Your usual high-spiritedness is actually on the wane. It's a first. With all the action of the last few days, something's got to give. Time in your basket is just what the doctor ordered. Enjoy a snooze.

Libra

Now that the emphasis is off of food, you can put it where it really belongs: on the wonderful relationships in your life. They're ultimately more important to you than chow, and what you're the most thankful for anyway.

Scorpio

You never reach your saturation point when it comes to eating good chow, but you're less desperate to inhale it at this point. You can almost stop to help others to it instead of helping yourself. Almost. Enjoy one more day of gluttony.

Sagittarius

You're almost too full to move, but not too full for fun and games. When children are involved, you can't help but roll out of your basket to have fun with them. They'll help you burn off some extra calories of the last few days.

Capricorn

As much as you enjoy guarding the castle, you know deep down inside that you really have no worries.

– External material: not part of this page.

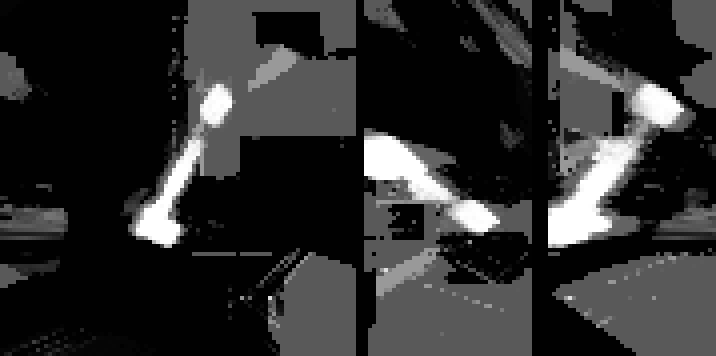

It's nice to have responsibilities, though, so if it helps keep you on your toes to imagine intruders, then go for it.

Aquarius

You've been amazed at your human's generosity of late, but it seems to be going from a flood to a slow trickle. Don't hold it against them. It's not that they feel any less altruistic, it's that the food is all gone.

Pisces

The chow in your bowl suddenly seems counterfeit. No amount of dressing can convince you it's real meat. The veil has been lifted from your eyes, but it's not for good. Your memory of the real thing will fade with time.